I thought: nice wall, the skill and simplicity of it, the way it gathers in, bends consideration to its surroundings.

We had been to a ceramics fair the day before to see friends, what people were working on, the aesthetic and technical solutions. The stone wall in the woods overwhelmed everything we had seen there, perhaps because it asked one to be aware of what was around it more than of itself. I could imagine it tumbling down over the years from the pressure of frost and roots and burrowing, being rebuilt much the same but slightly different, a thing evolving, always there one way or another, not needing storage or insurance.
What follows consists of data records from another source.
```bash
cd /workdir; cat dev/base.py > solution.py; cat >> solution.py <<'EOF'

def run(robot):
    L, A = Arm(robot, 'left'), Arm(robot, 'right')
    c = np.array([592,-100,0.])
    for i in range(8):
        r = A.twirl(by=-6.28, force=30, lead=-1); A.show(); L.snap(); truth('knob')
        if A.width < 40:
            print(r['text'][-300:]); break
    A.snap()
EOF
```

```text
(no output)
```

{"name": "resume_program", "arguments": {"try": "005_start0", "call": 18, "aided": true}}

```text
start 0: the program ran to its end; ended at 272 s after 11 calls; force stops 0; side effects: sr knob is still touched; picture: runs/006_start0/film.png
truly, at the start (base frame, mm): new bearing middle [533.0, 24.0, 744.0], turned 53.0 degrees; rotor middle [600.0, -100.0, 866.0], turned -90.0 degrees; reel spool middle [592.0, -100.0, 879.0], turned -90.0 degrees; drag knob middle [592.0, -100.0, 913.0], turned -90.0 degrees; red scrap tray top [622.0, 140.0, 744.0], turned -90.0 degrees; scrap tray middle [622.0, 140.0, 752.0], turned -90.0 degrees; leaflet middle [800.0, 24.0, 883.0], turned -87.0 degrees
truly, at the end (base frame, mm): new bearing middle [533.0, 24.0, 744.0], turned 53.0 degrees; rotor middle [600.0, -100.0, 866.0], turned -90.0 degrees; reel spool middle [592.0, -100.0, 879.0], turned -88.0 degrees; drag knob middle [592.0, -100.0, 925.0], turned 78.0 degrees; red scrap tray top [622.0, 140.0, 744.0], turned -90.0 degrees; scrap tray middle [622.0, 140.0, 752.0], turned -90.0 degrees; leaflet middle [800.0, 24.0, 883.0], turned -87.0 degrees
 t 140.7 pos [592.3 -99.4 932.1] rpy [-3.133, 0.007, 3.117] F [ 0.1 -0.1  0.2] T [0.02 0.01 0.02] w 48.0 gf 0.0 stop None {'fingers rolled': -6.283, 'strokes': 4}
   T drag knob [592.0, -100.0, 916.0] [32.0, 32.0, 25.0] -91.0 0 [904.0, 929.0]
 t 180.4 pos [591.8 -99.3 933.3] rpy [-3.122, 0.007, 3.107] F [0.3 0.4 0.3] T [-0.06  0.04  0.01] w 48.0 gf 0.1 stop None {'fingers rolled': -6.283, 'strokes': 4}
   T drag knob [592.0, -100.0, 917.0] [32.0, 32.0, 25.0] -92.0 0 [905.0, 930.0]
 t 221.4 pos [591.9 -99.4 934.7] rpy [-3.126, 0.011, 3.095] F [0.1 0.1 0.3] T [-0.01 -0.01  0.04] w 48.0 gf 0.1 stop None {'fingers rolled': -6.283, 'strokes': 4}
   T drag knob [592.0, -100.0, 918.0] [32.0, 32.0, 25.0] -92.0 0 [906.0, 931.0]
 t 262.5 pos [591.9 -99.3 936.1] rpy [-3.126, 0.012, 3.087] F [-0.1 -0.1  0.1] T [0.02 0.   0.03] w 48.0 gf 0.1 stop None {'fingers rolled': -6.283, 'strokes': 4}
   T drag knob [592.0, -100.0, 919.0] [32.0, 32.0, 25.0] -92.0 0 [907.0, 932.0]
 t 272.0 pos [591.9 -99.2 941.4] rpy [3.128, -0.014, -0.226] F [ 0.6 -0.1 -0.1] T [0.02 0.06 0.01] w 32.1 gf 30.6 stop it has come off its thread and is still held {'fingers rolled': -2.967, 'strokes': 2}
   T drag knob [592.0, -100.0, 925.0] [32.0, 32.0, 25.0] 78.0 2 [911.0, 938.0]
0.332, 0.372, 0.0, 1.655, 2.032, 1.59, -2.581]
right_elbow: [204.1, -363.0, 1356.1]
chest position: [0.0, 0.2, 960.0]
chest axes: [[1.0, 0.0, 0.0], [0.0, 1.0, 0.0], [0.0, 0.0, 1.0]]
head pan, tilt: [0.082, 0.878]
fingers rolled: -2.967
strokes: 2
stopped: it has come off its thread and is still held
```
You can see here an interest in the discrepancy between such easy graces and the way we seem to go about creating what we do for special attention. And sometimes it feels as if I should have an opinion about such things, but to do so seems rebarbative to the surprises that give delight wherever they might appear. Of course, I carry on doing my thing and take pleasure getting on with it, the process that occasionally produces something with resonance beyond itself, the making, remaking, doing again, working over the same terrain, the ordinariness of it, thinking, this time maybe . . . But it doesn’t happen like a field, a wall.

So I go on like anyone else finding interesting what for me separates one thing’s appeal from another, worry it, forget it, pursue the hubris of my luck to be making at all after most of a life otherwise, seeing how things succeed and fail in their own ways.

Perhaps there’s something in that I’m writing this while early stoking a kiln realising how relative a part I now have in what will be unpacked eventually.